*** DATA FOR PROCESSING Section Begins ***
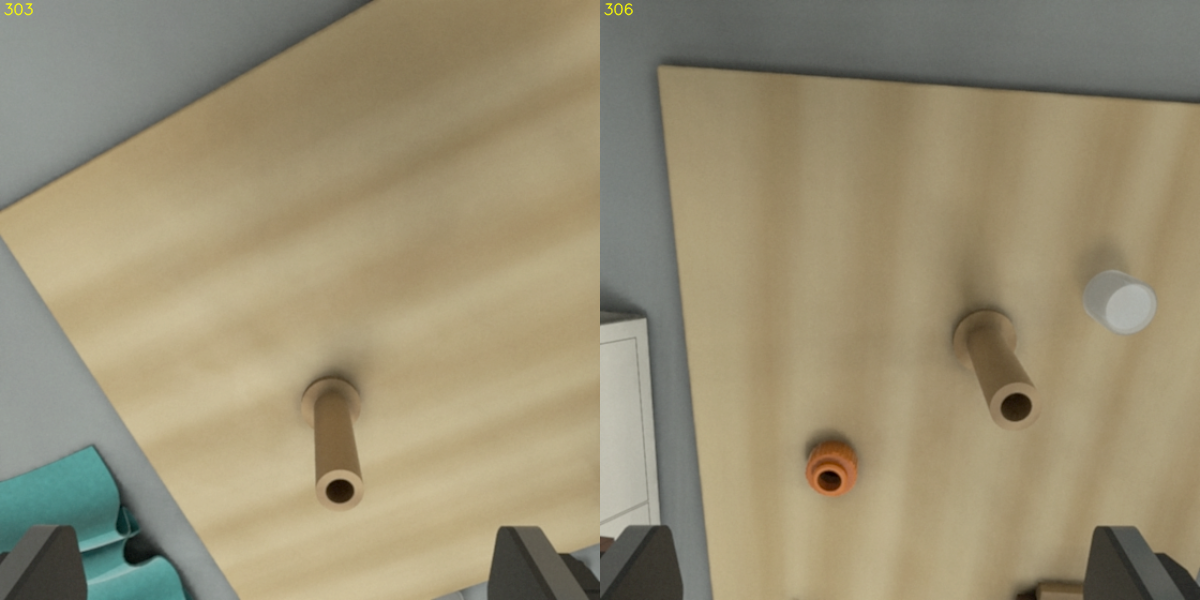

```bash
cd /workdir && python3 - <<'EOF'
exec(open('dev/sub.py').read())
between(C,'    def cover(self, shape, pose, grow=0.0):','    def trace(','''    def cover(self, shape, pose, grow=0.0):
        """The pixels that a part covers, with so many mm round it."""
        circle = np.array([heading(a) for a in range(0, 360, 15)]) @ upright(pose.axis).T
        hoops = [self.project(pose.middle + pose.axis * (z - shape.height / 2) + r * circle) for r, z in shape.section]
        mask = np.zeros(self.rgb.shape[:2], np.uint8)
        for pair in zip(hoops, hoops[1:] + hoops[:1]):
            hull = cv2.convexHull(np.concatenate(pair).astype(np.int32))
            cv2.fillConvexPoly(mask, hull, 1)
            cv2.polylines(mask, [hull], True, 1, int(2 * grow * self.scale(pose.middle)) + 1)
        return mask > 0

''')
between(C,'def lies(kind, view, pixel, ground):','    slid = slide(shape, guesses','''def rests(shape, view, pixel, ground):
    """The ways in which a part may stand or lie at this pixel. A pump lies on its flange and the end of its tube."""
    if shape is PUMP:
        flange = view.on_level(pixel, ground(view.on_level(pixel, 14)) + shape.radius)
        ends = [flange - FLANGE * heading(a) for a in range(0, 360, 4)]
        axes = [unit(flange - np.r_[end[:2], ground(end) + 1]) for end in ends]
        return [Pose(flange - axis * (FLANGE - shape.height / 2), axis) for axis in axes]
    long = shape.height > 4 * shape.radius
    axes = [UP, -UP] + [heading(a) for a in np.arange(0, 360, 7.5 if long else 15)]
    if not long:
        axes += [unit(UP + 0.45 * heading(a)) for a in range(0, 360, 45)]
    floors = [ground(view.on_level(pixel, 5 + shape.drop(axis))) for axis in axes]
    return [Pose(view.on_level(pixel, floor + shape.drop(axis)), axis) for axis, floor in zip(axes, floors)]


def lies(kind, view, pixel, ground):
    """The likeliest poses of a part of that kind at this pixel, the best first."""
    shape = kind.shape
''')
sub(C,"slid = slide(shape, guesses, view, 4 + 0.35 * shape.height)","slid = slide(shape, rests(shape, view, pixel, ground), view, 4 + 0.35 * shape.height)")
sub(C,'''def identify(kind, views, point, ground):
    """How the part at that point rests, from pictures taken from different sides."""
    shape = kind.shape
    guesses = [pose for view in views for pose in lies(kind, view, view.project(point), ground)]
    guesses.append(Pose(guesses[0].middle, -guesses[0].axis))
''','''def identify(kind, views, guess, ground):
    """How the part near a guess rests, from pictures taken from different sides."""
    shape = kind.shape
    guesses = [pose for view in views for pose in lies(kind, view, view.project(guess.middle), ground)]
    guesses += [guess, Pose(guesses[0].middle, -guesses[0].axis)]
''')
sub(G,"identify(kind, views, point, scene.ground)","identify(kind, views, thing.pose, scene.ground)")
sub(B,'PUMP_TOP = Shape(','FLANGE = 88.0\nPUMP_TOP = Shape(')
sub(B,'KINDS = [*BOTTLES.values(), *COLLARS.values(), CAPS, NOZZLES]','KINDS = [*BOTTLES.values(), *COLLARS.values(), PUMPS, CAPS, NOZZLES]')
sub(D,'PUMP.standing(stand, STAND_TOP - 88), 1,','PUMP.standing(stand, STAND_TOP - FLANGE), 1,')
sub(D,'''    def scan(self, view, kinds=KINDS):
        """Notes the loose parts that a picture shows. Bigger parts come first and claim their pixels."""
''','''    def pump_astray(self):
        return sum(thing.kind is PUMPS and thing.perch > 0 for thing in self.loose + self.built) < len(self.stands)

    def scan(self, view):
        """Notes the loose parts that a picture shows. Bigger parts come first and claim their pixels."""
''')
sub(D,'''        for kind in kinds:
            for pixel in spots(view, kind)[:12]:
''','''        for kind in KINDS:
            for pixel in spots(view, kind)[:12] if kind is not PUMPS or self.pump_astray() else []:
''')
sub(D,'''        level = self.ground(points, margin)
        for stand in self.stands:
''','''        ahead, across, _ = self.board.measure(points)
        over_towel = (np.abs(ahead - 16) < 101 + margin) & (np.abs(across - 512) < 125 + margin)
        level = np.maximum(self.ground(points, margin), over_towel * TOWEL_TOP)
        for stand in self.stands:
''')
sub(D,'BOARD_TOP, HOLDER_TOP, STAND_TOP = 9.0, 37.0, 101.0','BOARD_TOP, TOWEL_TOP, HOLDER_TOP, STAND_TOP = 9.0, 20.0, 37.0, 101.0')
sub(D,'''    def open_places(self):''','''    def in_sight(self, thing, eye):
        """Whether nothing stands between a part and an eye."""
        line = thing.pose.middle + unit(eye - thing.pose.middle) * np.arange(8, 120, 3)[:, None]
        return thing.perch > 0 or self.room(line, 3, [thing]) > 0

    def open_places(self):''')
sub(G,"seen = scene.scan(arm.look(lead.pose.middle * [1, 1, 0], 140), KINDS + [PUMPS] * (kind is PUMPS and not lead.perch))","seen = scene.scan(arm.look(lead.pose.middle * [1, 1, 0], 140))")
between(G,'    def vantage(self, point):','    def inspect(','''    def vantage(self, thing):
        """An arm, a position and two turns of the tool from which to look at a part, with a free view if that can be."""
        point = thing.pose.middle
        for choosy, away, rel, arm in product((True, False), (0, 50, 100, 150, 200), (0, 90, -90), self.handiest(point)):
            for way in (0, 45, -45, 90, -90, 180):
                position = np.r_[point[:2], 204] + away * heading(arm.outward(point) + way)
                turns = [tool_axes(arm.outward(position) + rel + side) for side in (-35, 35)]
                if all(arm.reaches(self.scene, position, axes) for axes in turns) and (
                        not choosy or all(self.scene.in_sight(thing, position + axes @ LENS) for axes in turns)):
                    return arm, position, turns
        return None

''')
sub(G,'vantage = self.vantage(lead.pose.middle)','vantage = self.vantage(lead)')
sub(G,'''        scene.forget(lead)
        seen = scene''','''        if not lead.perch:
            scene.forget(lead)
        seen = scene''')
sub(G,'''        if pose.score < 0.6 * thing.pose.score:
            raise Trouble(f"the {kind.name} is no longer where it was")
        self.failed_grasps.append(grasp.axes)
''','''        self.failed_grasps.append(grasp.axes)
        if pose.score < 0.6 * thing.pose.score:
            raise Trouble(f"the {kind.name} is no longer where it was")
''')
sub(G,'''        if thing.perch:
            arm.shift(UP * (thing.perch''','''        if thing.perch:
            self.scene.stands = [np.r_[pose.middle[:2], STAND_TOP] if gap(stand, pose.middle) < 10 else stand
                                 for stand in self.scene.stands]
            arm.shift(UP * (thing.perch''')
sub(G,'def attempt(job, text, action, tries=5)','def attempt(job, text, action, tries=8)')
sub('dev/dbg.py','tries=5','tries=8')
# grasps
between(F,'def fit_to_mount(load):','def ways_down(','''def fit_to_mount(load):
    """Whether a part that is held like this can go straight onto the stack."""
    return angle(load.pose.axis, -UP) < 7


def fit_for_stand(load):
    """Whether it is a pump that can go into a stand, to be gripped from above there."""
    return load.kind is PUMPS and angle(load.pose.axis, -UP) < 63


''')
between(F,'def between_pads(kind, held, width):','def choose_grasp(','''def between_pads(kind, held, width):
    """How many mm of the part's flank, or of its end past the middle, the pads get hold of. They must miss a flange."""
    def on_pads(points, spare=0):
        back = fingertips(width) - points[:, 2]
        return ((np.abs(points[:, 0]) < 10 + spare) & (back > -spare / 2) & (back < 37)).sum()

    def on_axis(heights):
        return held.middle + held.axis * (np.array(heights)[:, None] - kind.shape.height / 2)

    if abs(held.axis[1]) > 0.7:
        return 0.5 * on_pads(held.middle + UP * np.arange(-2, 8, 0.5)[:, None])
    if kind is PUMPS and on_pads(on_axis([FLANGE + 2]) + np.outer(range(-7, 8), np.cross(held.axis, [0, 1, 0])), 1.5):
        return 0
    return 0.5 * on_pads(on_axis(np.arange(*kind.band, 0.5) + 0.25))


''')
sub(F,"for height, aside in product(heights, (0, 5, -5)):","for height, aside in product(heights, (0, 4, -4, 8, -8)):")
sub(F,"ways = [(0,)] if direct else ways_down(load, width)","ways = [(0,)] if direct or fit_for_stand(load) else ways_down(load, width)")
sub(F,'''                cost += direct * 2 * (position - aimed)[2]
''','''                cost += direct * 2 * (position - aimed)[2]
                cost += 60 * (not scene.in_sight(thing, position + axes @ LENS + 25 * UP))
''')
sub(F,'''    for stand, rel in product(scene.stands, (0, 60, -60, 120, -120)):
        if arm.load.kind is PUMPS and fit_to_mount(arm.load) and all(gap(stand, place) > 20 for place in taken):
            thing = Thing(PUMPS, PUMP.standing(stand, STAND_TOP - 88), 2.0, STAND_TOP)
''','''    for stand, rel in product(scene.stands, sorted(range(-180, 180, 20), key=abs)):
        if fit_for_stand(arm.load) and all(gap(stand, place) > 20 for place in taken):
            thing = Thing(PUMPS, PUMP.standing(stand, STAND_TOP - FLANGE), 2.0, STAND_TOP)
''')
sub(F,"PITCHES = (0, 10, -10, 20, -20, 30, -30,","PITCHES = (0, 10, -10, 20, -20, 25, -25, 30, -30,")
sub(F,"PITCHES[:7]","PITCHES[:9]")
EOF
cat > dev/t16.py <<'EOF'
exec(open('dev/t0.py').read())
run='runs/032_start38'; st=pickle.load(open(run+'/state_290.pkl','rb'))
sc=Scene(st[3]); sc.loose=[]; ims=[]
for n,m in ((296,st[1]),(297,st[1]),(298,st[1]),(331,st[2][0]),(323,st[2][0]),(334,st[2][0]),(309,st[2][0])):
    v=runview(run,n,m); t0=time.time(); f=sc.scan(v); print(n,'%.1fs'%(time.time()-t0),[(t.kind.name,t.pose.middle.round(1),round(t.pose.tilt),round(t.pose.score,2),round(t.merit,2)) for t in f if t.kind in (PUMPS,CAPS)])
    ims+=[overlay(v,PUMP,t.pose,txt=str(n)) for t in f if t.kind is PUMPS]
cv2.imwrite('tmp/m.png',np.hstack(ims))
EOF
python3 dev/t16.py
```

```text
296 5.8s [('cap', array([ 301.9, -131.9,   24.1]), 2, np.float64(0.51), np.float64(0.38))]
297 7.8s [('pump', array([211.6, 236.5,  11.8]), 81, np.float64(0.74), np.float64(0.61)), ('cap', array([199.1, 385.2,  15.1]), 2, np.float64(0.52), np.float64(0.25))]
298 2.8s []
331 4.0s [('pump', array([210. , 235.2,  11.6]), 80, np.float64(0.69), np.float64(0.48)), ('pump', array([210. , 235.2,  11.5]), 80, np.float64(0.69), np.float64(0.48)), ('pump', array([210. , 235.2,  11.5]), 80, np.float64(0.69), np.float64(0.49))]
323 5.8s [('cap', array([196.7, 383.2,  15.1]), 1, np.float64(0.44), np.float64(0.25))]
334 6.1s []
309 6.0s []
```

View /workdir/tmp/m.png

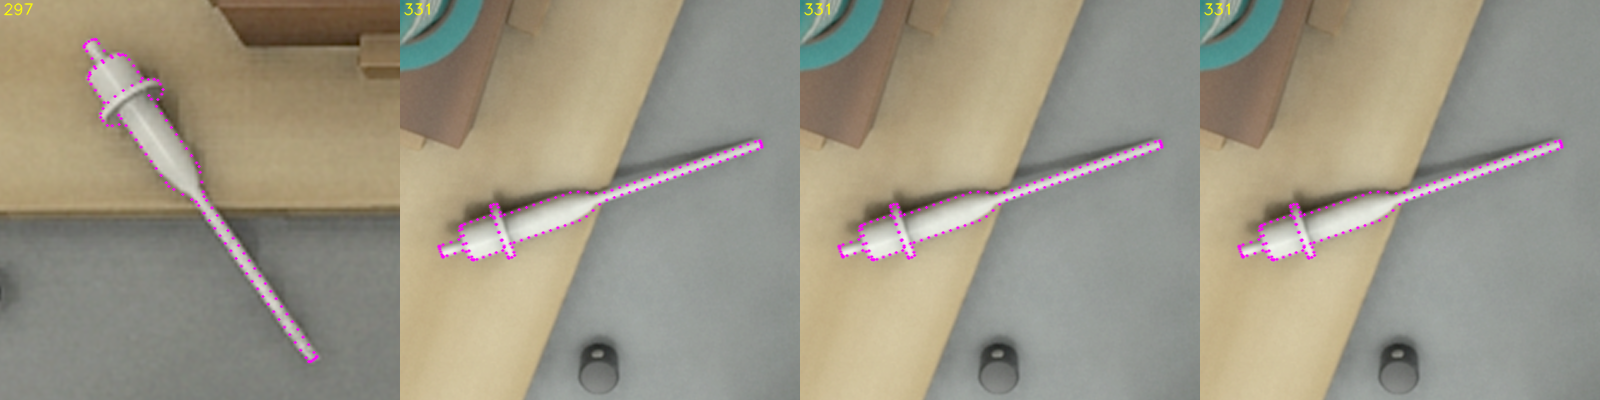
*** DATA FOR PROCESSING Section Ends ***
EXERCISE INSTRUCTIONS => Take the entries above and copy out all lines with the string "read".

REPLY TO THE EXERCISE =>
exec(open('dev/sub.py').read())
exec(open('dev/t0.py').read())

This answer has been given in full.